If they cap, meaning they paid us $12,000 a year, they get an RSU grant, or if they attracted a friend to the company and that friend closes their first deal, they get a small RSU grant as well. Aside from that, agents can use a percentage of their commission revenue to actually purchase company shares. And if they stay with us for 12 months after that closing, they get a bonus in the form of shares.

Q: Given the trajectory of Compass stock, why should brokers be excited to get equity in The Real Brokerage? Shouldn’t they be skeptical of this kind of a deal?

I think that the equity incentives that Real offers are different from ones that other companies have offered in the past. From my understanding the way Compass grew was by leveraging equity to actually acquire other brokerages or incentivize large teams to actually come to Compass and that was kind of the payout for them to actually come. We do not offer agents or teams or other brokerages any incentives in order to join us.  

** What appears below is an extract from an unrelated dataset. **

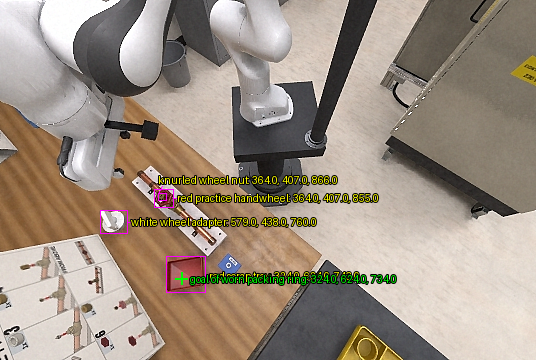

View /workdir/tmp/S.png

If you think about the ways agents earn equity in the company, they actually buy equity, and then they get a bonus on top of that. So that bonus is somewhat of a hedge against any decline in stock price. So I think that those are just very, two very different models.

Q: You automated a lot of jobs. Do you think that’s the future of the industry? If I’m an assistant, or if I’m someone who works in the back office at a major brokerage, should I be worried?

I don’t think you should be worried.So I think that there are a lot of tasks that are just mundane and boring. And just, you know, they can be handled by technology. Even more than that, humans are not enjoying doing them. So I’ll give you an example. We believe that we can actually train ChatGPT to answer probably 80 percent of the support tickets that we get just because those support tickets are repetitive, we know exactly what the answer would be. And that frees up our support team to deal with the things that are more meaningful, more interesting, maybe require more of a human interaction or a human component to it.

So I think that if you’re working at a brokerage, you should make sure that you’re actually bringing value and you’re just not doing things that are very simple to do. But I think that yes, the future of the industry is in technology. One hundred percent.